There are several situations when one justifies the transformation of the desire into need, as presented in the book ‘Shopping: why we love it and how retailers can create the ultimate customer’[xv]: special occasions, beautify self or home, pleasure, education, relaxation and stress relief, entertainment, replacing worn items, and emotional satisfaction. In itself, the transformation of the desire into need, it is a pleasurable fact, but, when the action of purchase gets over its limits – either of budget, either of functionality – then the process of consumption becomes dangerous and can be harmful.

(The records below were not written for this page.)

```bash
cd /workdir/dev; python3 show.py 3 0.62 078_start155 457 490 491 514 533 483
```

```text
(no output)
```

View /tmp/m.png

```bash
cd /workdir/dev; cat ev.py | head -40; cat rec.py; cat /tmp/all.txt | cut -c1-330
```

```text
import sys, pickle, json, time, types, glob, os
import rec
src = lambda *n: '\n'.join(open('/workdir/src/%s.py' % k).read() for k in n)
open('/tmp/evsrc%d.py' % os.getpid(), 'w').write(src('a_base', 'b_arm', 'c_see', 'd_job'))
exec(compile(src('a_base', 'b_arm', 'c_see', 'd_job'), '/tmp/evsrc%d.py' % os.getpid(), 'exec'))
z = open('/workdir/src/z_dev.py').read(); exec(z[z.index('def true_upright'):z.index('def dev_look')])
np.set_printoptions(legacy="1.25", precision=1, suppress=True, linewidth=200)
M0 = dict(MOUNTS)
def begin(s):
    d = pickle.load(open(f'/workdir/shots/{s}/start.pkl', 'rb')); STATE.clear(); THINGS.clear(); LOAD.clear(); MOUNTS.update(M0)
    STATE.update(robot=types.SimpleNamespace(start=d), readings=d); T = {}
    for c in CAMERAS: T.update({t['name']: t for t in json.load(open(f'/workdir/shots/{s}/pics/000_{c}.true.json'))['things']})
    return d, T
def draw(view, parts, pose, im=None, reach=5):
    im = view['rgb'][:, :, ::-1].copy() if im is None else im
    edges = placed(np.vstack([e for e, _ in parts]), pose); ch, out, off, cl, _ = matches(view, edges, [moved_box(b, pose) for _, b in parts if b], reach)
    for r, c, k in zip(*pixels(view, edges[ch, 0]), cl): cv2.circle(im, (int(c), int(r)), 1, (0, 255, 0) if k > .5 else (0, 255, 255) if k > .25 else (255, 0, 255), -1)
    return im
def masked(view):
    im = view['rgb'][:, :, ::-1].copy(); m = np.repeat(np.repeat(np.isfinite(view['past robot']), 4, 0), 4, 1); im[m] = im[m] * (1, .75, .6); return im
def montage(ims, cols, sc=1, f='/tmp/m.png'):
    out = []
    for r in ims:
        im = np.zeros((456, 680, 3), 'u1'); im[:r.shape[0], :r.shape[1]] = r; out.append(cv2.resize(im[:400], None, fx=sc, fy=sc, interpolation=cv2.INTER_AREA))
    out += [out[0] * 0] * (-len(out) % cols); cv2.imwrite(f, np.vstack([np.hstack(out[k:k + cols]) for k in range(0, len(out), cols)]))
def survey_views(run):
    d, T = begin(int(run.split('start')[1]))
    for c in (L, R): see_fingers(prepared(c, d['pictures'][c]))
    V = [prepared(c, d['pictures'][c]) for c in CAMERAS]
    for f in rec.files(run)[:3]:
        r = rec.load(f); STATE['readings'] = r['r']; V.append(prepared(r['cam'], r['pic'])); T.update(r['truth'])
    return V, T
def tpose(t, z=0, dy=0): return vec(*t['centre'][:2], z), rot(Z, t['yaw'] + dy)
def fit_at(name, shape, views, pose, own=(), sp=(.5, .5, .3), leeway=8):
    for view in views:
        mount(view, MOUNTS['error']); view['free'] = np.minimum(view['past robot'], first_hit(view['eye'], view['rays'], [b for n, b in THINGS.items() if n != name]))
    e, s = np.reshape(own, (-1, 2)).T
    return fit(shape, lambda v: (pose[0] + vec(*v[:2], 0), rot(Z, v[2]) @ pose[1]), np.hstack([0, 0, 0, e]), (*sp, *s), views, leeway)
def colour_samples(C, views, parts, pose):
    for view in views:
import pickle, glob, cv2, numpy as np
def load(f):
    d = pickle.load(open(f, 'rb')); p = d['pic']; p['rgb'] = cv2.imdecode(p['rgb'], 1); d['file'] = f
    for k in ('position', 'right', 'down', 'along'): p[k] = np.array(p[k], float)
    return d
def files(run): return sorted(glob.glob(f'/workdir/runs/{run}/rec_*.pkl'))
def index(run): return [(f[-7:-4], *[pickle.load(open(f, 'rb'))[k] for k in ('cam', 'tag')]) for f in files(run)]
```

Another danger in the way of consumer, is the purchasing of over budget products and services, primarily because the cost of a product and service is according to the maintenance costs; the result will be a continuous over budgeting, which will bring sooner or later at bankruptcy, or will result in an inaccessible to use product, which will make an unworthy investititon and will determine an unwished imbalance in ones economics. At scale, this phenomenon, creates waste, and can decline in serious economical gaps.
Consumption habits may alter as a consequence of either an innovation in the use of resources or a modification in the pattern of gratifications. The position adopted here, is that the latter has an intimate connection with the instability of wants than the former.